Il Tribunale accoglieva il ricorso, rilevando che l’autorizzazione allo straordinario poteva ricavarsi dall’ordine di servizio n. 18 del 17 giugno 2014 il quale, lungi dall’avere carattere generale e meramente ricognitivo di precedenti ordini di servizio, qualificava il ‘turno di sottoguardia’ come ‘ servizio essenziale, che si pone come premessa indispensabile per il corretto svolgimento delle mansioni espletate ‘ ed evidenziando che tali essenzialità ed indispensabilità non lasciavano spazio a dubbi in ordine alla possibilità di qualificare tale ordine come una autorizzazione implicita.

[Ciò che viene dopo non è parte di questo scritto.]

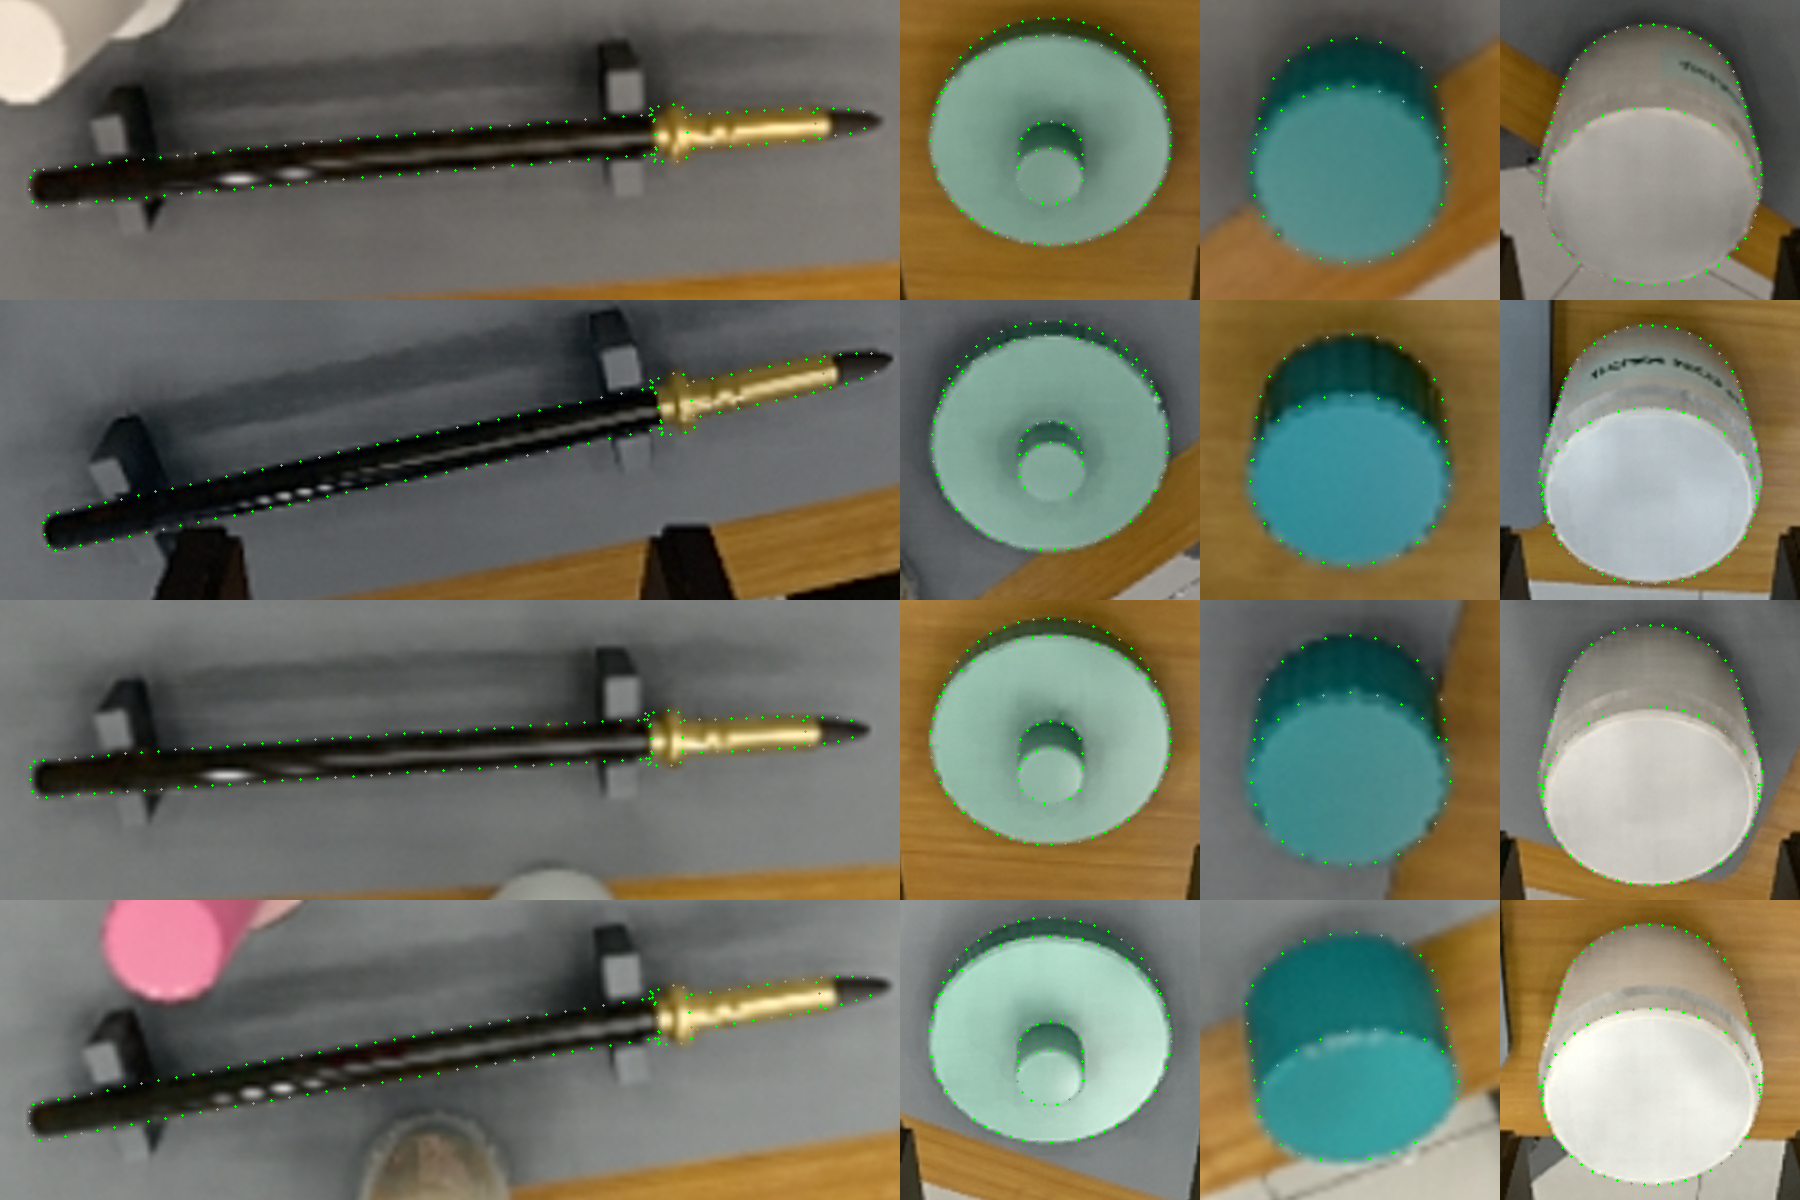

Proponeva appello il Ministero, censurando la sentenza di primo grado per aver erroneamente individuato la disciplina applicabile al caso di specie, sovrapponendo la normativa pattizia riguardante le ore di lavoro eccedentarie l’orario normale (da inquadrare nella figura straordinario retribuito, se preventivamente autorizzato) con quella del
tutto diversa relativa al lavoro svolto in giorni festivi e per aver erroneamente attribuito all’ordine di servizio il carattere di atto autorizzatorio.
Si costituiva NOME COGNOME chiedendo la reiezione del gravame.
La Corte d’appello di Napoli accoglieva parzialmente l’appello, respingendo la domanda di primo grado di pagamento delle ore di lavoro straordinario corrispondenti ai giorni di lavoro festivo e condannando l’amministrazione al pagamento delle sole ore eccedenti.
Quanto a queste ultime, condivideva le considerazioni del Tribunale circa il valore da attribuire all’ordine di servizio n. 18 del 17 giugno 2014.
Riteneva che la programmazione oraria disposta dal datore di lavoro, che in sé eccedeva l’orario contrattuale e che il lavoratore era tenuto ad osservare, fosse situazione equivalente alla disposizione espressa dello straordinario e che conseguentemente andasse regolarmente compensato.
Richiamava Cass. n. 15364 del 31 maggio 2023 secondo cui per autorizzazione si intende il fatto che le prestazioni siano state svolte non insciente o prohibente domino.
Aggiungeva che era contrario ai doveri di correttezza e buona fede che lo straordinario fosse inserito nei turni obbligatoriamente da osservare per poi strumentalmente contrapporre la mancanza di autorizzazione.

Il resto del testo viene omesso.